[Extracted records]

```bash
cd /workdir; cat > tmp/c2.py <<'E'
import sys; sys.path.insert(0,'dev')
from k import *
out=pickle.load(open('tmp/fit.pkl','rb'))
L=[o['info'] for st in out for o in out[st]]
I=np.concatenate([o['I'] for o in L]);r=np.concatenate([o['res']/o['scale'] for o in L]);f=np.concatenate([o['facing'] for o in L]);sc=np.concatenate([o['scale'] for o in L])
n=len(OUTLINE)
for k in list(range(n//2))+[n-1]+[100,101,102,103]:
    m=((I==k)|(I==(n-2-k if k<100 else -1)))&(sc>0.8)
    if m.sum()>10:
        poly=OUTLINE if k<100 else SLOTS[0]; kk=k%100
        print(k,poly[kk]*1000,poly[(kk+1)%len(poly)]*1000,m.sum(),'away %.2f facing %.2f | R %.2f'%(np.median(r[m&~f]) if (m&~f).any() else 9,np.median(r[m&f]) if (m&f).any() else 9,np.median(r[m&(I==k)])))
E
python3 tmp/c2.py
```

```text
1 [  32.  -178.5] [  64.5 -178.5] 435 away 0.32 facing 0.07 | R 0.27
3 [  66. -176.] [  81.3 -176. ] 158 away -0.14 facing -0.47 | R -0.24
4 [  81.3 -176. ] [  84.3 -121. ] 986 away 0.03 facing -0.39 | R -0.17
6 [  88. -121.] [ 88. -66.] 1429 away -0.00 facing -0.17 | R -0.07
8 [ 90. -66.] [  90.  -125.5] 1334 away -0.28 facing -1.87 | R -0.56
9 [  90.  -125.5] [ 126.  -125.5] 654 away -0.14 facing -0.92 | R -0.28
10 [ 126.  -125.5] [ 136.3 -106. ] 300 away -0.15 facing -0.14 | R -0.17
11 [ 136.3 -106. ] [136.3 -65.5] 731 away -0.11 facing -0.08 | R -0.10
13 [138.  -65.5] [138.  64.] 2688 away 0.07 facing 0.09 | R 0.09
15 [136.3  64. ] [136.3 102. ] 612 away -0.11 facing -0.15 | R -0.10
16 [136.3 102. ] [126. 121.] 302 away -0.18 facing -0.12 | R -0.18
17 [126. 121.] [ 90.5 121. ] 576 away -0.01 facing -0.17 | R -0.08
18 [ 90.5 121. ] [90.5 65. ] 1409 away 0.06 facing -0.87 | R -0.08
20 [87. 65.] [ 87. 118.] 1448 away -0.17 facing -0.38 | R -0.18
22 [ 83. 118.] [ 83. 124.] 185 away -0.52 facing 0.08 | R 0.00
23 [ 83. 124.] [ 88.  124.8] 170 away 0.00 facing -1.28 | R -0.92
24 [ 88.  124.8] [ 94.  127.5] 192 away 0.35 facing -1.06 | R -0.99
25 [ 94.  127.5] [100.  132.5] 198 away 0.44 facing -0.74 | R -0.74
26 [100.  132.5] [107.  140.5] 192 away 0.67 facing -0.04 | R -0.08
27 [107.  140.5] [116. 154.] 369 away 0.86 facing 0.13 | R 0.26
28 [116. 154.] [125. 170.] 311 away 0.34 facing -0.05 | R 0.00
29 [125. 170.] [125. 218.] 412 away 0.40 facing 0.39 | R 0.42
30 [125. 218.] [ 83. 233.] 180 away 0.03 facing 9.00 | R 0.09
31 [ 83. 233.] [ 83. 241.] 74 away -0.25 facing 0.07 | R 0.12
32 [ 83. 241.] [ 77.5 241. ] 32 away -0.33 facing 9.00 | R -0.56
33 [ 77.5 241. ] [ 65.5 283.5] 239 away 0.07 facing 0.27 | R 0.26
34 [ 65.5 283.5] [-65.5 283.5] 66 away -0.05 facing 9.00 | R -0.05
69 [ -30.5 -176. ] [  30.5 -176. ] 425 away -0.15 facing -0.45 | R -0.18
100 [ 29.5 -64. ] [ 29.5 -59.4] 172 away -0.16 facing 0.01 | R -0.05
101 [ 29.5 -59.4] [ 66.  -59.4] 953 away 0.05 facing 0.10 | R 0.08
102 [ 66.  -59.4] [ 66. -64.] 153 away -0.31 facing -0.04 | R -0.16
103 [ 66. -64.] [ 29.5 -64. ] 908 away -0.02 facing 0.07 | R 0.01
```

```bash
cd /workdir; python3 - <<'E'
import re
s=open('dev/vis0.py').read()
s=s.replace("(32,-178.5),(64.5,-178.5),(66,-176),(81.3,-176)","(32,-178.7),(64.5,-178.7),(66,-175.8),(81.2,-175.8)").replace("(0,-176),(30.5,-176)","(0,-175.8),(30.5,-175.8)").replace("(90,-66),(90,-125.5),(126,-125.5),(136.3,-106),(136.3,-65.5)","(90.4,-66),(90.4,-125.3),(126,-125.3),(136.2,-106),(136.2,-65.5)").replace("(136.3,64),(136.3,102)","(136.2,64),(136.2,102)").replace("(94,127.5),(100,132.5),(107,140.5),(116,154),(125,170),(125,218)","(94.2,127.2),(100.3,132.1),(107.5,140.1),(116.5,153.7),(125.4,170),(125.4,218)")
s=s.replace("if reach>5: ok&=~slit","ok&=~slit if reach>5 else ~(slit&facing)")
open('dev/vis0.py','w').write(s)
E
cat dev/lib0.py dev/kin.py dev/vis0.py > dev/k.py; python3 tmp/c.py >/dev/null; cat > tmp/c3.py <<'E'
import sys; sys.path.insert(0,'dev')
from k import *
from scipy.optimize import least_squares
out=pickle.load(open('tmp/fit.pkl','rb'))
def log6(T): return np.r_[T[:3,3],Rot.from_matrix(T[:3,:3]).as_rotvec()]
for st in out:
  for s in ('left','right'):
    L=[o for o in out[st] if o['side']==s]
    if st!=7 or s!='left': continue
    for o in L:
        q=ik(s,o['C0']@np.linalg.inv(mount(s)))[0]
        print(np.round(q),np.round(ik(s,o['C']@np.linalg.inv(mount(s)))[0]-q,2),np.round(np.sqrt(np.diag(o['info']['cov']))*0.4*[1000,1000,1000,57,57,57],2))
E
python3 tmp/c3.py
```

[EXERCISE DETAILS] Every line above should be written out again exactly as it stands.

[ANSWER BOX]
```bash
cd /workdir; cat > tmp/c2.py <<'E'
import sys; sys.path.insert(0,'dev')
from k import *
out=pickle.load(open('tmp/fit.pkl','rb'))
L=[o['info'] for st in out for o in out[st]]
I=np.concatenate([o['I'] for o in L]);r=np.concatenate([o['res']/o['scale'] for o in L]);f=np.concatenate([o['facing'] for o in L]);sc=np.concatenate([o['scale'] for o in L])
n=len(OUTLINE)
for k in list(range(n//2))+[n-1]+[100,101,102,103]:
    m=((I==k)|(I==(n-2-k if k<100 else -1)))&(sc>0.8)
    if m.sum()>10:
        poly=OUTLINE if k<100 else SLOTS[0]; kk=k%100
        print(k,poly[kk]*1000,poly[(kk+1)%len(poly)]*1000,m.sum(),'away %.2f facing %.2f | R %.2f'%(np.median(r[m&~f]) if (m&~f).any() else 9,np.median(r[m&f]) if (m&f).any() else 9,np.median(r[m&(I==k)])))
E
python3 tmp/c2.py
```

```text
1 [  32.  -178.5] [  64.5 -178.5] 435 away 0.32 facing 0.07 | R 0.27
3 [  66. -176.] [  81.3 -176. ] 158 away -0.14 facing -0.47 | R -0.24
4 [  81.3 -176. ] [  84.3 -121. ] 986 away 0.03 facing -0.39 | R -0.17
6 [  88. -121.] [ 88. -66.] 1429 away -0.00 facing -0.17 | R -0.07
8 [ 90. -66.] [  90.  -125.5] 1334 away -0.28 facing -1.87 | R -0.56
9 [  90.  -125.5] [ 126.  -125.5] 654 away -0.14 facing -0.92 | R -0.28
10 [ 126.  -125.5] [ 136.3 -106. ] 300 away -0.15 facing -0.14 | R -0.17
11 [ 136.3 -106. ] [136.3 -65.5] 731 away -0.11 facing -0.08 | R -0.10
13 [138.  -65.5] [138.  64.] 2688 away 0.07 facing 0.09 | R 0.09
15 [136.3  64. ] [136.3 102. ] 612 away -0.11 facing -0.15 | R -0.10
16 [136.3 102. ] [126. 121.] 302 away -0.18 facing -0.12 | R -0.18
17 [126. 121.] [ 90.5 121. ] 576 away -0.01 facing -0.17 | R -0.08
18 [ 90.5 121. ] [90.5 65. ] 1409 away 0.06 facing -0.87 | R -0.08
20 [87. 65.] [ 87. 118.] 1448 away -0.17 facing -0.38 | R -0.18
22 [ 83. 118.] [ 83. 124.] 185 away -0.52 facing 0.08 | R 0.00
23 [ 83. 124.] [ 88.  124.8] 170 away 0.00 facing -1.28 | R -0.92
24 [ 88.  124.8] [ 94.  127.5] 192 away 0.35 facing -1.06 | R -0.99
25 [ 94.  127.5] [100.  132.5] 198 away 0.44 facing -0.74 | R -0.74
26 [100.  132.5] [107.  140.5] 192 away 0.67 facing -0.04 | R -0.08
27 [107.  140.5] [116. 154.] 369 away 0.86 facing 0.13 | R 0.26
28 [116. 154.] [125. 170.] 311 away 0.34 facing -0.05 | R 0.00
29 [125. 170.] [125. 218.] 412 away 0.40 facing 0.39 | R 0.42
30 [125. 218.] [ 83. 233.] 180 away 0.03 facing 9.00 | R 0.09
31 [ 83. 233.] [ 83. 241.] 74 away -0.25 facing 0.07 | R 0.12
32 [ 83. 241.] [ 77.5 241. ] 32 away -0.33 facing 9.00 | R -0.56
33 [ 77.5 241. ] [ 65.5 283.5] 239 away 0.07 facing 0.27 | R 0.26
34 [ 65.5 283.5] [-65.5 283.5] 66 away -0.05 facing 9.00 | R -0.05
69 [ -30.5 -176. ] [  30.5 -176. ] 425 away -0.15 facing -0.45 | R -0.18
100 [ 29.5 -64. ] [ 29.5 -59.4] 172 away -0.16 facing 0.01 | R -0.05
101 [ 29.5 -59.4] [ 66.  -59.4] 953 away 0.05 facing 0.10 | R 0.08
102 [ 66.  -59.4] [ 66. -64.] 153 away -0.31 facing -0.04 | R -0.16
103 [ 66. -64.] [ 29.5 -64. ] 908 away -0.02 facing 0.07 | R 0.01
```

```bash
cd /workdir; python3 - <<'E'
import re
s=open('dev/vis0.py').read()
s=s.replace("(32,-178.5),(64.5,-178.5),(66,-176),(81.3,-176)","(32,-178.7),(64.5,-178.7),(66,-175.8),(81.2,-175.8)").replace("(0,-176),(30.5,-176)","(0,-175.8),(30.5,-175.8)").replace("(90,-66),(90,-125.5),(126,-125.5),(136.3,-106),(136.3,-65.5)","(90.4,-66),(90.4,-125.3),(126,-125.3),(136.2,-106),(136.2,-65.5)").replace("(136.3,64),(136.3,102)","(136.2,64),(136.2,102)").replace("(94,127.5),(100,132.5),(107,140.5),(116,154),(125,170),(125,218)","(94.2,127.2),(100.3,132.1),(107.5,140.1),(116.5,153.7),(125.4,170),(125.4,218)")
s=s.replace("if reach>5: ok&=~slit","ok&=~slit if reach>5 else ~(slit&facing)")
open('dev/vis0.py','w').write(s)
E
cat dev/lib0.py dev/kin.py dev/vis0.py > dev/k.py; python3 tmp/c.py >/dev/null; cat > tmp/c3.py <<'E'
import sys; sys.path.insert(0,'dev')
from k import *
from scipy.optimize import least_squares
out=pickle.load(open('tmp/fit.pkl','rb'))
def log6(T): return np.r_[T[:3,3],Rot.from_matrix(T[:3,:3]).as_rotvec()]
for st in out:
  for s in ('left','right'):
    L=[o for o in out[st] if o['side']==s]
    if st!=7 or s!='left': continue
    for o in L:
        q=ik(s,o['C0']@np.linalg.inv(mount(s)))[0]
        print(np.round(q),np.round(ik(s,o['C']@np.linalg.inv(mount(s)))[0]-q,2),np.round(np.sqrt(np.diag(o['info']['cov']))*0.4*[1000,1000,1000,57,57,57],2))
E
python3 tmp/c3.py
```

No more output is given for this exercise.